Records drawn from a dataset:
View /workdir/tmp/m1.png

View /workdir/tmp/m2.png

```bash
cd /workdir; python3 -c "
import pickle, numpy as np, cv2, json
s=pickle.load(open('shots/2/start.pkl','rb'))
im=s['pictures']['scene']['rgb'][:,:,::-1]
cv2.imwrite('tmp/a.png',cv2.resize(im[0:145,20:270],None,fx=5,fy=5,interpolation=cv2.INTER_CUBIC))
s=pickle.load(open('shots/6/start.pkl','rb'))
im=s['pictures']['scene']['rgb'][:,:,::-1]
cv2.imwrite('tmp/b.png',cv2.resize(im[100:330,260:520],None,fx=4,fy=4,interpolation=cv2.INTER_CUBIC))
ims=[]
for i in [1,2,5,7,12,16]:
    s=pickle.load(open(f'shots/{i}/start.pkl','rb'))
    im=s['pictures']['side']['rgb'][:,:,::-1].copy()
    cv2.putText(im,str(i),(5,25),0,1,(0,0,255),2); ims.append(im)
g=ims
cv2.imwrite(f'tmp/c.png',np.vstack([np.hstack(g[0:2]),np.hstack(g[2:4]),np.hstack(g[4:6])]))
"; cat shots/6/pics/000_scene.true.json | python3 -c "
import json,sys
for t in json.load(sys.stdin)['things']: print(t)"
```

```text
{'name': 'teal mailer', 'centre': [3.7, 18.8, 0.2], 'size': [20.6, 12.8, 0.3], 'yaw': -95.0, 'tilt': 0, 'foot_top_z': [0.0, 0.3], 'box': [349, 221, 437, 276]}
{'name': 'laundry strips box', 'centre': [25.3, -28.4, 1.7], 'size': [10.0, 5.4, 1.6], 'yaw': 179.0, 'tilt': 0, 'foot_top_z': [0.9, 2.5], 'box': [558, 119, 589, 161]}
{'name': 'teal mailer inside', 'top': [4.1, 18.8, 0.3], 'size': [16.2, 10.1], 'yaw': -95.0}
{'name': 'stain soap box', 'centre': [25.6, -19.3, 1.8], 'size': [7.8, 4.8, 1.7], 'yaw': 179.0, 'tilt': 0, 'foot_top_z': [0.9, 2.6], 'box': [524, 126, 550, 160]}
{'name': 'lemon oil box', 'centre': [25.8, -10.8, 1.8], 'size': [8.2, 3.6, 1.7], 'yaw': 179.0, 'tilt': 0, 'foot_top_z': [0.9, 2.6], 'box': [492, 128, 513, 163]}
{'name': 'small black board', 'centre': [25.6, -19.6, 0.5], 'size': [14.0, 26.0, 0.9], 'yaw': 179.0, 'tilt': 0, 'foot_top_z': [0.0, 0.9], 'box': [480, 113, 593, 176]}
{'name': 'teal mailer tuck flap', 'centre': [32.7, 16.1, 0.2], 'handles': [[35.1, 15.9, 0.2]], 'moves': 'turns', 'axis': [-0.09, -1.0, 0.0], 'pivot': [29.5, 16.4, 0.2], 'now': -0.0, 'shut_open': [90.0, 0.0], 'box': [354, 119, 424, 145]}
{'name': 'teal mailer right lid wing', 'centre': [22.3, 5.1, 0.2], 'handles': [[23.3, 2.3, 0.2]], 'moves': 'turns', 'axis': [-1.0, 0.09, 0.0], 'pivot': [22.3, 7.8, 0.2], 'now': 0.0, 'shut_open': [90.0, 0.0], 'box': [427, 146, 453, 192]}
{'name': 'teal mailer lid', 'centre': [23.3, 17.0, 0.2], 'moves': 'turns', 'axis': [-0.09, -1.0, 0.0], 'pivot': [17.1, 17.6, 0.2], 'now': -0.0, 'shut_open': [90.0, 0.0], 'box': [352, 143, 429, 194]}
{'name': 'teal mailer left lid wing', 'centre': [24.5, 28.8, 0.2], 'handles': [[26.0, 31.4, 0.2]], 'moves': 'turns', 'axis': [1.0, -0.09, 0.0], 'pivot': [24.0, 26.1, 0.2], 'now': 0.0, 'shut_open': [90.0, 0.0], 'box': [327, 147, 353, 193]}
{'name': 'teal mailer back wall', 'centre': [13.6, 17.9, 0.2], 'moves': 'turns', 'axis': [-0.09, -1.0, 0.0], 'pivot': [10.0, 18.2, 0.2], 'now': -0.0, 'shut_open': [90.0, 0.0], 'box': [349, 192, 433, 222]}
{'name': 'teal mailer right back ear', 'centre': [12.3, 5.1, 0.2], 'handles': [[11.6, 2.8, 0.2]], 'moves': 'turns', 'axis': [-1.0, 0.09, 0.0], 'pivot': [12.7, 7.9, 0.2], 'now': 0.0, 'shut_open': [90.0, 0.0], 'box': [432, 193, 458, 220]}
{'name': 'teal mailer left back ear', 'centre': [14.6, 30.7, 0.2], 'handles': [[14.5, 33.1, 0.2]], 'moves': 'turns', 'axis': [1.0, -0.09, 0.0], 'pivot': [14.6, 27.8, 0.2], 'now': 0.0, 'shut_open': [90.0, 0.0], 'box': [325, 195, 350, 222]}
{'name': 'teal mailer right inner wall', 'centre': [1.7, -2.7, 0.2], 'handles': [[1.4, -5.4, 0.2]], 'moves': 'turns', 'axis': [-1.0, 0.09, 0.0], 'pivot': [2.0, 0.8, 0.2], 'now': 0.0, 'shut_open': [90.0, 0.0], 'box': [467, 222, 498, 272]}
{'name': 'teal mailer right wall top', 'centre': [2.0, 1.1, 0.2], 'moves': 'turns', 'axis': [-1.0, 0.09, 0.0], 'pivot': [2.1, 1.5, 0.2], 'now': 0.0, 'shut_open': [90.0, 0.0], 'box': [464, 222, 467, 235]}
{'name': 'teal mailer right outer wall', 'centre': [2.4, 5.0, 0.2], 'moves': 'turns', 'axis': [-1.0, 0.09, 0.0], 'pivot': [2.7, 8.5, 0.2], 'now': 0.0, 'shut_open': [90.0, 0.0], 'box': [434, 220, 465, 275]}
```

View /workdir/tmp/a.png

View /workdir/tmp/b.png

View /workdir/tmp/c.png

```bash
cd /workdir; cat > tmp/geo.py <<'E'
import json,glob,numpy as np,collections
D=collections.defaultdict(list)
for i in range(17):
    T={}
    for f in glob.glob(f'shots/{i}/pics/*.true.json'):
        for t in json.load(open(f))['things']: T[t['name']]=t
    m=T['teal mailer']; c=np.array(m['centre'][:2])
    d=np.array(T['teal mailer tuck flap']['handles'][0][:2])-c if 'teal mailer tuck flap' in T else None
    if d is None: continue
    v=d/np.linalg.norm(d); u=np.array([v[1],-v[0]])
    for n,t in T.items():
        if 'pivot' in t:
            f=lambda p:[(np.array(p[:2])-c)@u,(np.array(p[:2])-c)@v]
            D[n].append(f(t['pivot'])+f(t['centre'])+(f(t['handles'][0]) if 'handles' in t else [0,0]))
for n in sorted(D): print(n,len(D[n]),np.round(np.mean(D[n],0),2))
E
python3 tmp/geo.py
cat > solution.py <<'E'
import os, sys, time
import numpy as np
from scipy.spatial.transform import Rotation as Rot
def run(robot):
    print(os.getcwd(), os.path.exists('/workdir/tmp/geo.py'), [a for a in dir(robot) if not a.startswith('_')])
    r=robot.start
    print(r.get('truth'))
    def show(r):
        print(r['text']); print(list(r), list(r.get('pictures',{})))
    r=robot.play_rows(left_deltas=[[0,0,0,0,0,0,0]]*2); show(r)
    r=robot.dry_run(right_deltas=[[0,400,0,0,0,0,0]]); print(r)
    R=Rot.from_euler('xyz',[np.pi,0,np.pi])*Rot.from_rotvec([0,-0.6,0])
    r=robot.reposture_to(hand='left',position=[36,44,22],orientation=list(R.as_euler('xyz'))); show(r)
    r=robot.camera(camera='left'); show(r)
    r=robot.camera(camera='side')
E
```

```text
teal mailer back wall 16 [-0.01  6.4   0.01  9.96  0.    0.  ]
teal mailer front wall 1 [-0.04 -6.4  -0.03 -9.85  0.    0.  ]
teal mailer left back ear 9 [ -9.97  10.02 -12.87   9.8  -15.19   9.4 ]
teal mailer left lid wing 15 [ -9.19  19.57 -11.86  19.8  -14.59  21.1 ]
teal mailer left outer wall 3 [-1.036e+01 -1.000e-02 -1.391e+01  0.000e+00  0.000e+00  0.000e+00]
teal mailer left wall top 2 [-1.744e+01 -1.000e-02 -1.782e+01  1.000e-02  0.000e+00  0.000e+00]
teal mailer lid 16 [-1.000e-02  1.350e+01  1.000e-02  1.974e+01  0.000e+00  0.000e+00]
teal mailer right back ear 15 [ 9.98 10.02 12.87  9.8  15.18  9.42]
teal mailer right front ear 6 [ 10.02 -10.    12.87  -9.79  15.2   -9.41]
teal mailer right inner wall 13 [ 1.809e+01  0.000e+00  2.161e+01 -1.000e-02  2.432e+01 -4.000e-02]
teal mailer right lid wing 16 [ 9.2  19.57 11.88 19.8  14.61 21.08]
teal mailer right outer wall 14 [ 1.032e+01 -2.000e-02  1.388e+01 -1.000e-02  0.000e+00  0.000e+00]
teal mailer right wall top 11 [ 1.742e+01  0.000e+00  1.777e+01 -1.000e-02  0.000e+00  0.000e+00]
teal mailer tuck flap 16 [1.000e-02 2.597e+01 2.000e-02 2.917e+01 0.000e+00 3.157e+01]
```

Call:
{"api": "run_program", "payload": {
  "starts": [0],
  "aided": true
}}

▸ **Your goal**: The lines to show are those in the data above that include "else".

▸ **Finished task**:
    d=np.array(T['teal mailer tuck flap']['handles'][0][:2])-c if 'teal mailer tuck flap' in T else None
            D[n].append(f(t['pivot'])+f(t['centre'])+(f(t['handles'][0]) if 'handles' in t else [0,0]))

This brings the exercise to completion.